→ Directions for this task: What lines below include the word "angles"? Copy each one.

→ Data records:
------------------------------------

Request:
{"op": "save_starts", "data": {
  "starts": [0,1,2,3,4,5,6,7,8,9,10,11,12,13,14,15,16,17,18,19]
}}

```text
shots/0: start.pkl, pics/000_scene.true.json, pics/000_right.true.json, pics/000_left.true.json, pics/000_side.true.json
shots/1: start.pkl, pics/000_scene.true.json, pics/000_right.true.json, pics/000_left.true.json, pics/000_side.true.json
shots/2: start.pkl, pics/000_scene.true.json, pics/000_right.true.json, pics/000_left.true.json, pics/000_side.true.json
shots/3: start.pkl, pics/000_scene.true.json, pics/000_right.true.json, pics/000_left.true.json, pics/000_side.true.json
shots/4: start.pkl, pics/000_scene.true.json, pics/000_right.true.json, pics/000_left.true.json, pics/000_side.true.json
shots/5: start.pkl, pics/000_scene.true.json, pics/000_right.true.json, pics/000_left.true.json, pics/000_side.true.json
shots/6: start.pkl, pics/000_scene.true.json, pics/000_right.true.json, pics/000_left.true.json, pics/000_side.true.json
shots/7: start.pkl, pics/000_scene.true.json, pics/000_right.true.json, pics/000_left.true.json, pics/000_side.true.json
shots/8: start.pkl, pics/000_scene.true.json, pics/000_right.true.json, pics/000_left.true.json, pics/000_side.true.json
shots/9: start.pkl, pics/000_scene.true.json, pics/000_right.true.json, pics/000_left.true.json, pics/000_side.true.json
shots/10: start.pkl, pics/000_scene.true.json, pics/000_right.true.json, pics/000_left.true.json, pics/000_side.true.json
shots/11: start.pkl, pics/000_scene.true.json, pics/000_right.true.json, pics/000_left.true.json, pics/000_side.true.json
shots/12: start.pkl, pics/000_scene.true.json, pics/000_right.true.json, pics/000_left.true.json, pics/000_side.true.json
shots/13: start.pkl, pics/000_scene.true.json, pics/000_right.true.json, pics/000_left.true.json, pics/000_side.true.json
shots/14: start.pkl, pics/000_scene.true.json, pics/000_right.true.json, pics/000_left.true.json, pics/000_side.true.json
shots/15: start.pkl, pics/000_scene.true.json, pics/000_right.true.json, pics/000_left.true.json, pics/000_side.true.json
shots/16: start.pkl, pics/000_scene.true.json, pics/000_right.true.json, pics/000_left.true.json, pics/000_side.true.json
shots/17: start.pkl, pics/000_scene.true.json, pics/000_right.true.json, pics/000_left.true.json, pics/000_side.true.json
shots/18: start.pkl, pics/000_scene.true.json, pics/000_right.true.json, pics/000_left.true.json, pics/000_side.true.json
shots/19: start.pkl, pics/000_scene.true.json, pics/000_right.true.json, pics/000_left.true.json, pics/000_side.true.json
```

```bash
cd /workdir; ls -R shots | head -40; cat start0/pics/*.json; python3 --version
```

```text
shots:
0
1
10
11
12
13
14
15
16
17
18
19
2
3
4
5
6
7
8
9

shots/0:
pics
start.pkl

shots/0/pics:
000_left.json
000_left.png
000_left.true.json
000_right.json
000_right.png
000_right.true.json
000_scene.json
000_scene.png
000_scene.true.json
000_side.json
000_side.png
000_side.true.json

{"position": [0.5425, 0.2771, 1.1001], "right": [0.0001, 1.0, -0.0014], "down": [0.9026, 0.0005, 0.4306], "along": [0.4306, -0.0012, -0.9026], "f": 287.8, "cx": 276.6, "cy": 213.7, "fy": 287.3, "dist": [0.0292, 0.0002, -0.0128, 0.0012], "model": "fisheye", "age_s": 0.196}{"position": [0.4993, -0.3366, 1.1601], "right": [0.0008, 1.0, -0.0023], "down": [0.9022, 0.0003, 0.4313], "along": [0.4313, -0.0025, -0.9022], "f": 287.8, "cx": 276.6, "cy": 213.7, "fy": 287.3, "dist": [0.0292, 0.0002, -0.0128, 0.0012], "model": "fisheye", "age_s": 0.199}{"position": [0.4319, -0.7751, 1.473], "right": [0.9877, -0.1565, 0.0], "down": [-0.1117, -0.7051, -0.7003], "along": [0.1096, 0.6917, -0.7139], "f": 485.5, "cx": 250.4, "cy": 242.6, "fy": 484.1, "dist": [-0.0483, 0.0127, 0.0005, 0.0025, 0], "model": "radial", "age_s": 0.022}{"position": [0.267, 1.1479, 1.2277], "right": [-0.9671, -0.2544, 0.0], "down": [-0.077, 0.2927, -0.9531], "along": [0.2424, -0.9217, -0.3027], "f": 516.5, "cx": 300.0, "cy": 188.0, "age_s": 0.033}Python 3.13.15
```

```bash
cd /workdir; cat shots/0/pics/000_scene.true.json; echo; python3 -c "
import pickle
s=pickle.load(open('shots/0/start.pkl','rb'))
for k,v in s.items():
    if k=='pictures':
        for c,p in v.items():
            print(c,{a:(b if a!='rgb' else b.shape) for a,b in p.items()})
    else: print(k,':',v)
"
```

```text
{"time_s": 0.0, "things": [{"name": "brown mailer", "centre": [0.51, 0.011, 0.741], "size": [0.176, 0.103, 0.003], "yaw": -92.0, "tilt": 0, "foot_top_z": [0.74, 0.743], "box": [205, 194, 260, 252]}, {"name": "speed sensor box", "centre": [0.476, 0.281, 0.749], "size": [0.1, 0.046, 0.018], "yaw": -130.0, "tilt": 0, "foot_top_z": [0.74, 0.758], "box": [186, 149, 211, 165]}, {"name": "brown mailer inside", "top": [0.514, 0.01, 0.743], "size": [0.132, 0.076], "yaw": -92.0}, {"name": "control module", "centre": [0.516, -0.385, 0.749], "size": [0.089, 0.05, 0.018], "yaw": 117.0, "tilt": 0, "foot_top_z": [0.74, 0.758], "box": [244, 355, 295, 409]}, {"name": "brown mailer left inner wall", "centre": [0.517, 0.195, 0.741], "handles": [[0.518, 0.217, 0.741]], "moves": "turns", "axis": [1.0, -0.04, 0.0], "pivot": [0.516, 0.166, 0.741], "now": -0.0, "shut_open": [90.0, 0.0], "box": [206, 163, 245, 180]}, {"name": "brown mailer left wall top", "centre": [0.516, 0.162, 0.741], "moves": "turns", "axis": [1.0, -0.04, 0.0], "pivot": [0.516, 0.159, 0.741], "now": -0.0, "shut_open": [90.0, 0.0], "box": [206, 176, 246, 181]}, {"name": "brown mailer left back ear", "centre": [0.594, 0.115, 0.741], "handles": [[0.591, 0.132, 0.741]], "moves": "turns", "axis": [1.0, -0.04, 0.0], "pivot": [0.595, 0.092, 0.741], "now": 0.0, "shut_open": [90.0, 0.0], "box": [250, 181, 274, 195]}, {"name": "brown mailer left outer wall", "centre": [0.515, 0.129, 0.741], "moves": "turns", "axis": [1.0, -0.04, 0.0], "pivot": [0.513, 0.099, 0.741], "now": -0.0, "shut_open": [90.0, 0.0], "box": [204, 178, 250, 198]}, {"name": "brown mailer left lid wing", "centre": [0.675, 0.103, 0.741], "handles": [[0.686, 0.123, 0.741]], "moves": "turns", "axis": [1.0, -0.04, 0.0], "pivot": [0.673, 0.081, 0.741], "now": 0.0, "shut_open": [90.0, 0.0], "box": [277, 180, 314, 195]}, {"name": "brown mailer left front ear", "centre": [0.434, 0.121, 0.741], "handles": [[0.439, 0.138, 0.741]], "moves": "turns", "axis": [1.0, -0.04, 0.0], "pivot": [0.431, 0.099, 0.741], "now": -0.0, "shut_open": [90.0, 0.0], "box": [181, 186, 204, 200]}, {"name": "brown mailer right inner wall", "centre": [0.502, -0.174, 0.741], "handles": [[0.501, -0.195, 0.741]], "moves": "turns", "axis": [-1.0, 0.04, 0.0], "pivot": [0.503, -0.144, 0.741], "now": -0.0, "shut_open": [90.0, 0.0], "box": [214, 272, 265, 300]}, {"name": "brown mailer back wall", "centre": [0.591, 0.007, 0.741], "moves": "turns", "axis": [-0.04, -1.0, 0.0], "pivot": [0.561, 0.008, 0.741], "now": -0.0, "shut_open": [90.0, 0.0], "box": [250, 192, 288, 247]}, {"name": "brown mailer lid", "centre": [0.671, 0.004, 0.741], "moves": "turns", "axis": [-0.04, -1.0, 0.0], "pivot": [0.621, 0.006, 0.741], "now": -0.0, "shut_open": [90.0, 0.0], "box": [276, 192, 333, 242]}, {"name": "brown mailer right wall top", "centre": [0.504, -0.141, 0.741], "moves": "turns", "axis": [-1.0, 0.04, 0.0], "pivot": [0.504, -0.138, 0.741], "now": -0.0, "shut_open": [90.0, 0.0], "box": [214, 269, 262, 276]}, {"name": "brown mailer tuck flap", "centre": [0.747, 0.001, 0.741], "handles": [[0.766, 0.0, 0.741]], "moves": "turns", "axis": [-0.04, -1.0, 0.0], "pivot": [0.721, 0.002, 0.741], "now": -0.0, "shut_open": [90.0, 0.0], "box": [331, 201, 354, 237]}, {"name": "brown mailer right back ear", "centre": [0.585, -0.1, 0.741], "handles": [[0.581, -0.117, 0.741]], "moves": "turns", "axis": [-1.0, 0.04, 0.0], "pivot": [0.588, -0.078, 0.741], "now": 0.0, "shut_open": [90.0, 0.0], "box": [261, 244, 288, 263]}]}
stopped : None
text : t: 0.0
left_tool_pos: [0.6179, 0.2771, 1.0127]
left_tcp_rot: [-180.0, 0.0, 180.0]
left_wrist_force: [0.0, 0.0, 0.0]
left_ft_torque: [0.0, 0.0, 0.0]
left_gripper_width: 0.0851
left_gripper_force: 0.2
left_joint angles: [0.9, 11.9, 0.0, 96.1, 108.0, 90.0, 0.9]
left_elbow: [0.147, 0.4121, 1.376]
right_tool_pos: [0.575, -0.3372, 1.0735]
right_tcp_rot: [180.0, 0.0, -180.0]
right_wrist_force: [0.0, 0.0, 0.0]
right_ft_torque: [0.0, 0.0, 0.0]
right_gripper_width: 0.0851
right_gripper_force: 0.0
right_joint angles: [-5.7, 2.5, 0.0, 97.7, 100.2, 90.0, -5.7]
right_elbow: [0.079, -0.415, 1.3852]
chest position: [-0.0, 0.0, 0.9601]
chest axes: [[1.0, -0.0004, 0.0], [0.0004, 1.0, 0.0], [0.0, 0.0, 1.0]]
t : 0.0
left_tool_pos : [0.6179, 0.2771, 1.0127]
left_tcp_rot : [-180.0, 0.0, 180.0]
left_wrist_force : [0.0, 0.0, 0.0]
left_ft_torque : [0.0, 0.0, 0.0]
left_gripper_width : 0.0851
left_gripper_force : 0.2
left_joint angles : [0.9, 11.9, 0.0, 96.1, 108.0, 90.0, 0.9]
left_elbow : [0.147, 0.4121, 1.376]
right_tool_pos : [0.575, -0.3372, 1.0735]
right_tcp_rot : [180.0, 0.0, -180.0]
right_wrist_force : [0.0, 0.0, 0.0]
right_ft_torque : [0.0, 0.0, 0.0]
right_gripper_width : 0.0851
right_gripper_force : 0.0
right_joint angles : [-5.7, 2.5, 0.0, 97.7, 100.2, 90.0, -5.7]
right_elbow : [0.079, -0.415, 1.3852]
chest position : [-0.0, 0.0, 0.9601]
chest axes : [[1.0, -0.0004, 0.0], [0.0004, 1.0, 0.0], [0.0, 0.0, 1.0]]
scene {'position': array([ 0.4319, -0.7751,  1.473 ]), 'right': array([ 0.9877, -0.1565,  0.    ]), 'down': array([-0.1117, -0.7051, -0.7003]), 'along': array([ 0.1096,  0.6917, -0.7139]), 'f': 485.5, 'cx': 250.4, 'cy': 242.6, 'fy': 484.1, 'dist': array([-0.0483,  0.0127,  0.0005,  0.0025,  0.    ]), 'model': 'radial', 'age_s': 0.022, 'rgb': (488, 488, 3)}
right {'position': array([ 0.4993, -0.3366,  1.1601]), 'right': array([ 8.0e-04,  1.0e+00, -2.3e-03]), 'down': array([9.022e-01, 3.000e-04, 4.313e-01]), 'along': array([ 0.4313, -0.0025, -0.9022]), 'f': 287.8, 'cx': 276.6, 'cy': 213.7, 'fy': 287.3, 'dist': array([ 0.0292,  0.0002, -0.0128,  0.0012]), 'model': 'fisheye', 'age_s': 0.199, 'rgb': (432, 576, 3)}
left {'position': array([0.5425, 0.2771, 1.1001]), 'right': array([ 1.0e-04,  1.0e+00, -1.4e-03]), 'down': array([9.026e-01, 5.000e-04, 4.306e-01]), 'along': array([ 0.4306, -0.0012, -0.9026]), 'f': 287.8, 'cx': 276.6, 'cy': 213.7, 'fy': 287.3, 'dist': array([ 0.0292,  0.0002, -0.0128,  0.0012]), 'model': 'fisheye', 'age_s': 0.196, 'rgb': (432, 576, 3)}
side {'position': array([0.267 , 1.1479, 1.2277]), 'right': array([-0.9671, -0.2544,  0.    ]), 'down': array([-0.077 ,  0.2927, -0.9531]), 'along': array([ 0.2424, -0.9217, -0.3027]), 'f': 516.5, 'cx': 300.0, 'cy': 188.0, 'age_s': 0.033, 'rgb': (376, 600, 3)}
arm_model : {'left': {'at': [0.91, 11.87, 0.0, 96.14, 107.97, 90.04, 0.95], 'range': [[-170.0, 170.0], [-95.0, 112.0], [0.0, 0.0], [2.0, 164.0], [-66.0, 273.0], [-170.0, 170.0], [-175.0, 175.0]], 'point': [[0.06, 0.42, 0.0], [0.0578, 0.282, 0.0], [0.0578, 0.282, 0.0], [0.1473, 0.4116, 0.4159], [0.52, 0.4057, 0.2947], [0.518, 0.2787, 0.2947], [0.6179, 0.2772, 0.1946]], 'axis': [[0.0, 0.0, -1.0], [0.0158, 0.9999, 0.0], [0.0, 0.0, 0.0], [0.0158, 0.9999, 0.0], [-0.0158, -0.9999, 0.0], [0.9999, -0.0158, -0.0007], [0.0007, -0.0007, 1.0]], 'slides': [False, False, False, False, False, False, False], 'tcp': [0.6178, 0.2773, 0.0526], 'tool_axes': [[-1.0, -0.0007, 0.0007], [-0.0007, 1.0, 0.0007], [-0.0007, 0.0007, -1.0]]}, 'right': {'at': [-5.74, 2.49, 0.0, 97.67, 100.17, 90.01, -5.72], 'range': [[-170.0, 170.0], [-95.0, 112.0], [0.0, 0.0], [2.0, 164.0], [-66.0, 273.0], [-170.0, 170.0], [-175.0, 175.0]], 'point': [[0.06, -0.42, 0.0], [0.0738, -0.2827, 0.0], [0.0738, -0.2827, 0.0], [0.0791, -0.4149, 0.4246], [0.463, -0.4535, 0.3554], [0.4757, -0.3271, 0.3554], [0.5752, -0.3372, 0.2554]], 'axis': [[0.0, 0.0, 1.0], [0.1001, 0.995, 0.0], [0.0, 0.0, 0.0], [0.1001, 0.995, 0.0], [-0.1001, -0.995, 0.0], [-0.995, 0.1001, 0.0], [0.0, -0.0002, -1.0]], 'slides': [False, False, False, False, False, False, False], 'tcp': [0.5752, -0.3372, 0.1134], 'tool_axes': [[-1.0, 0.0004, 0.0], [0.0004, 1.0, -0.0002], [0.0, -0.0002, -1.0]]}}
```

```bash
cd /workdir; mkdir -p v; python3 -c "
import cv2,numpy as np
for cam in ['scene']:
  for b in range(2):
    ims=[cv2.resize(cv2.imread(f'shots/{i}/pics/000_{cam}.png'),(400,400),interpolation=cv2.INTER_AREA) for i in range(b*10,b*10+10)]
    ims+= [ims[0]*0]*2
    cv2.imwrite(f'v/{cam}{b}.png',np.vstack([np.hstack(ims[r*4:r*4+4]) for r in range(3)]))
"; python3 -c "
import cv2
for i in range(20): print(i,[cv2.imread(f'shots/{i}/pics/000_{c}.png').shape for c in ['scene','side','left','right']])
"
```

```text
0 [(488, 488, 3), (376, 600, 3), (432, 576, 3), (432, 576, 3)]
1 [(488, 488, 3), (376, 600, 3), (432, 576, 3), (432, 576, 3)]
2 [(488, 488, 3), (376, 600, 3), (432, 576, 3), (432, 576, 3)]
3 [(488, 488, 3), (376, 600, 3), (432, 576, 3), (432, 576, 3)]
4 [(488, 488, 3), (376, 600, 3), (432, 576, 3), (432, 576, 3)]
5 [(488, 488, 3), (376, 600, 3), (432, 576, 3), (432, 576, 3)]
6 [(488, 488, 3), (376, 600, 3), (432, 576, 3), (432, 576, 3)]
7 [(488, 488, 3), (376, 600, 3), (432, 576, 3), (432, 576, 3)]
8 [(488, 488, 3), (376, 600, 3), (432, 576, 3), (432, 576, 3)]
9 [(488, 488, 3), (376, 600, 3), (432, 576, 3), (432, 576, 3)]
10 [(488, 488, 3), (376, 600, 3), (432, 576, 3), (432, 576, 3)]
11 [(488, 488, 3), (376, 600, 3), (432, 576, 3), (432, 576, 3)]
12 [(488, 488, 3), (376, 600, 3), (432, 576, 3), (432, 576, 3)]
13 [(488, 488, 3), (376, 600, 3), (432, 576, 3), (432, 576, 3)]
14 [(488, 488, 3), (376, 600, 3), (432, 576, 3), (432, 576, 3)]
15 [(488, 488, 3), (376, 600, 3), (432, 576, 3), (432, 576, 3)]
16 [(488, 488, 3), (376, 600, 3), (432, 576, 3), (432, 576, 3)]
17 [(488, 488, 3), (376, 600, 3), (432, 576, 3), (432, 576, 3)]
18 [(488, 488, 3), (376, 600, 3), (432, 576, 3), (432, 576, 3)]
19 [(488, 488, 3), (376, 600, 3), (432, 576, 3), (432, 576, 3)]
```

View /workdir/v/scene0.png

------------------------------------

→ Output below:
left_joint angles: [0.9, 11.9, 0.0, 96.1, 108.0, 90.0, 0.9]
right_joint angles: [-5.7, 2.5, 0.0, 97.7, 100.2, 90.0, -5.7]
left_joint angles : [0.9, 11.9, 0.0, 96.1, 108.0, 90.0, 0.9]
right_joint angles : [-5.7, 2.5, 0.0, 97.7, 100.2, 90.0, -5.7]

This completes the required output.